I’d like to share some best-of the year in music for me, hopefully this might suggest some artists or recordings you missed this year. Please respond with your suggestions in the Comment field, I’d love to hear it!
live gigs:
<> Paul Motian with Bill Frisell and Joe Lovano 9/15/07 Village Vanguard, NYC
here’s what I wrote in a previous post:
I recently returned from an overnight to trip to NYC to see Paul Motian at the Vanguard with Joe Lovano and Bill Frisell. 3 sets of genius. He is a master drummer in the purest sense. He breaks every rule of drumming and fresh mountains of music crack through the earth and scrape the sky. Some say that his playing belies his advanced age (77, I think). I think that ONLY a 77 year old master can play this way.
People will be praising these gigs and this band 20 years from now, and most of them will be lying, because there was only 17 people there for the third set. 
<> Derek Trucks Band, 6.30.07, Nathan Phillips Square, Toronto
This was a chance to catch up with some old friends in the DTB, had they not played a note it still would have great just to hang. Between them living on the road and me doing 120+ local dates a year, our paths just don’t cross the way they used to. The fact that they played a transcendent set was icing on the cake.
<> Caetano Veloso, 11.11.07 Massey Hall, Toronto
My first time seeing one of my musical heroes, and what a humbling experience. Here’s an artist who could be resting comfortably on his past work, and show up and crank out the hits and it would be universally praised. He’s that good, that sublime, that individual.

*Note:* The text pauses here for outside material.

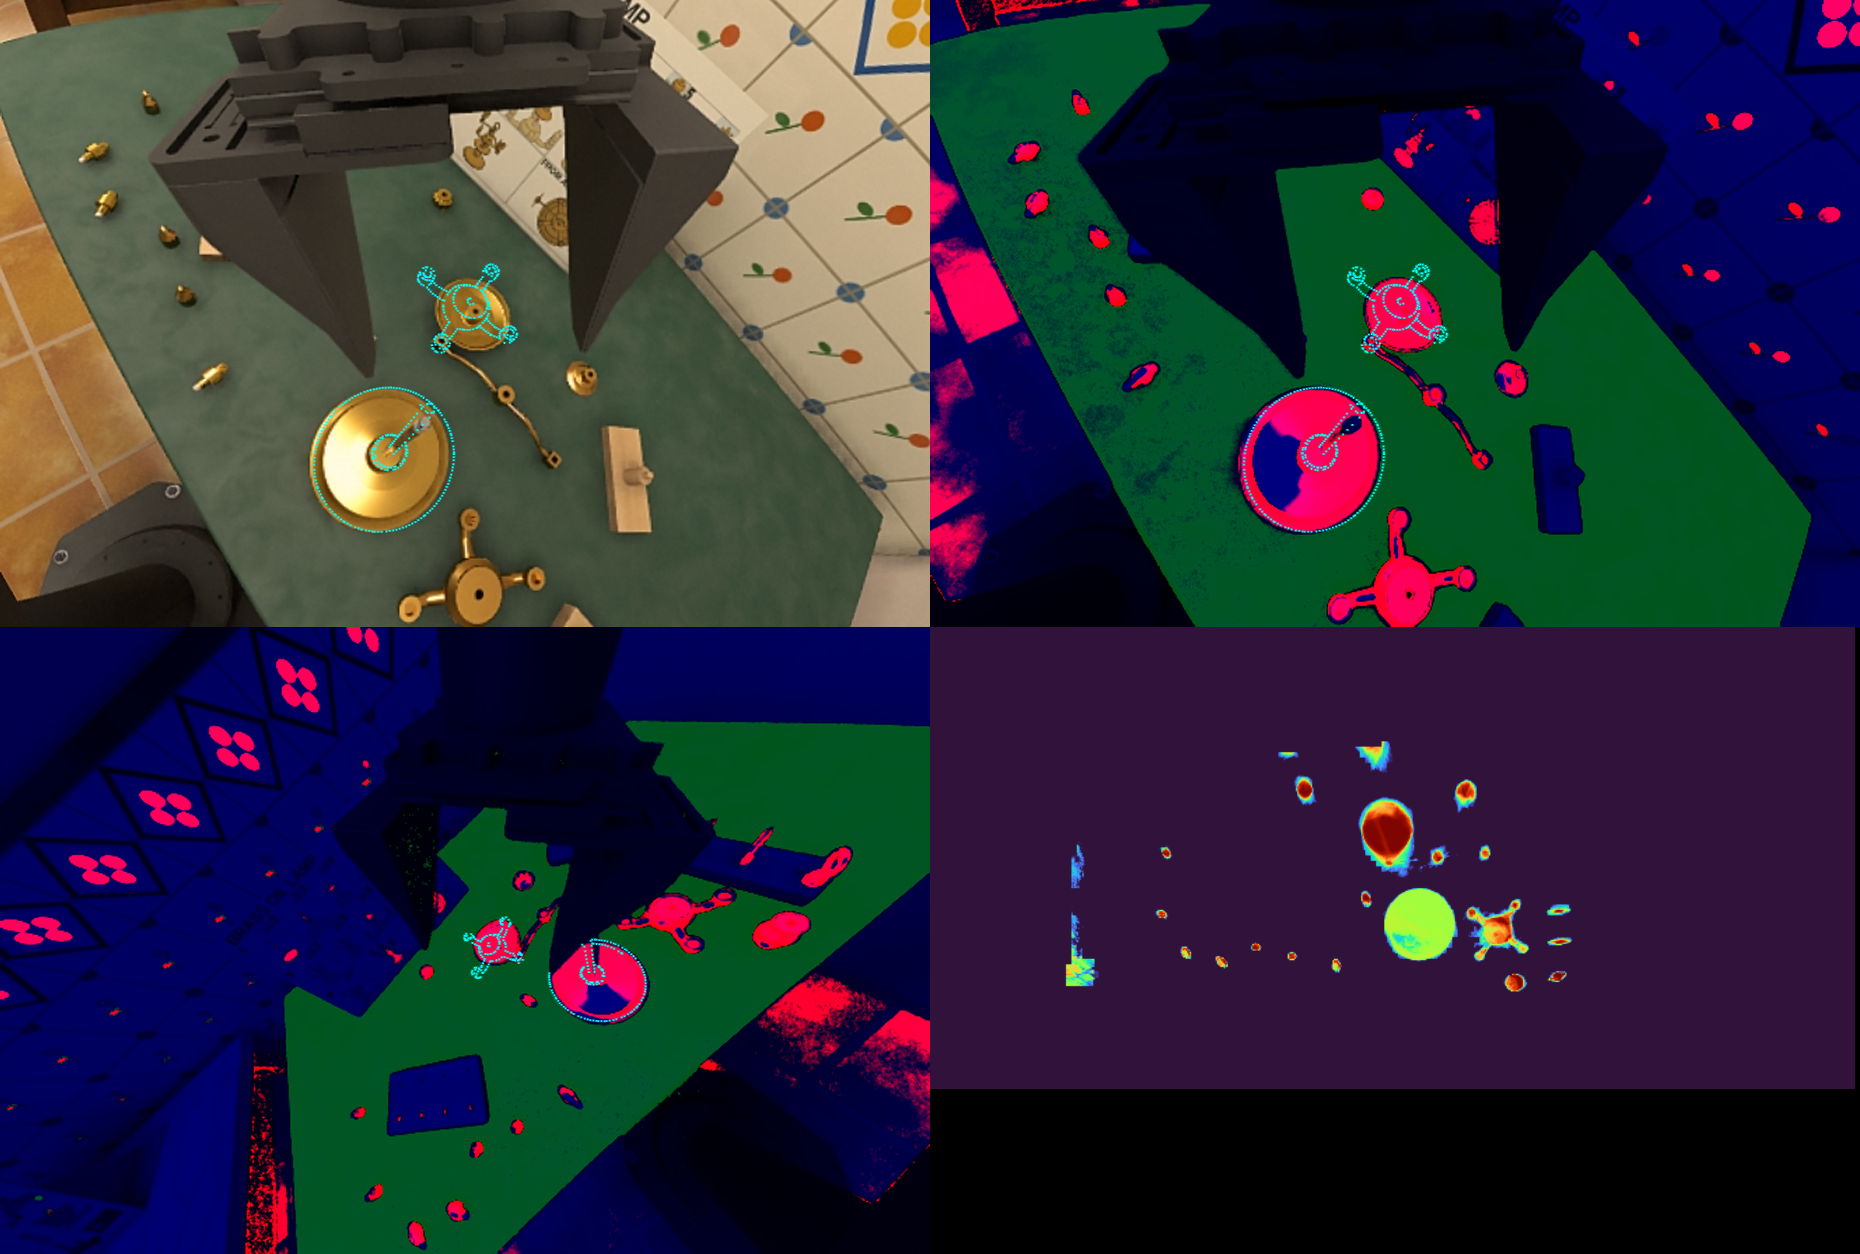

Instead, he shows up with a power trio of players less than half his age, and proceeds to play new, original, alt-rock. Yeah, he played a few hits (Cuccurru Paloma, wonderful.) but for the most part he challenged his devoted audience from the first note to the last. Inspirational.
<> The Drummers of Weather Report, 11.02.07, PASIC, Columbus, OH
This wasn’t a gig per se, but a panel discussion featuring a handful of the world’s greatest musicians, whom also happened to be drummers and/or percussionists in perhaps the only fusion band that ever mattered after the Tony Williams Lifetime: Weather Report.
The warmth, candor, and humour of these gentlemen reminded why it’s OK and probably still cool to be passionate about music and the people who make it. Big laughs, a few tears, and you could really hear the music in the stories they told. 15 minutes after this session Chris Stott and I ran into Omar Hakim across the street at a market; we were both a little dumbstruck. I’m pretty sure I offered Omar the keys to my car.
I didn’t have the guts to ask him about his Anita Baker track (Giving You The Best That I Got), one of my favourite studio drumming moments of all time.
CDs, DVDs, downloads (in no particular order):
Kip Hanrahan – Beautiful Scars
The Bad Plus – Prog
Bjork – Volta
Wayne Krantz -Your Basic Live ‘06
Anat Fort – A Long Story
Chris Potter Underground – Follow the Red Line
Kate McGarry – The Target
Alicia Keys – As I Am
Bill McHenry – Roses
Dave Barnes – Chasing Mississippi
Kurt Elling – Nightmoves
Herbie Hancock – The Joni Letters
Jojo Mayer – Secret Weapons For The Modern Drummer (DVD)
And my favourite movies this year (released this year, though I did see a lot on DVD that I missed in years past that I may have liked more): The Fountain, and Superbad.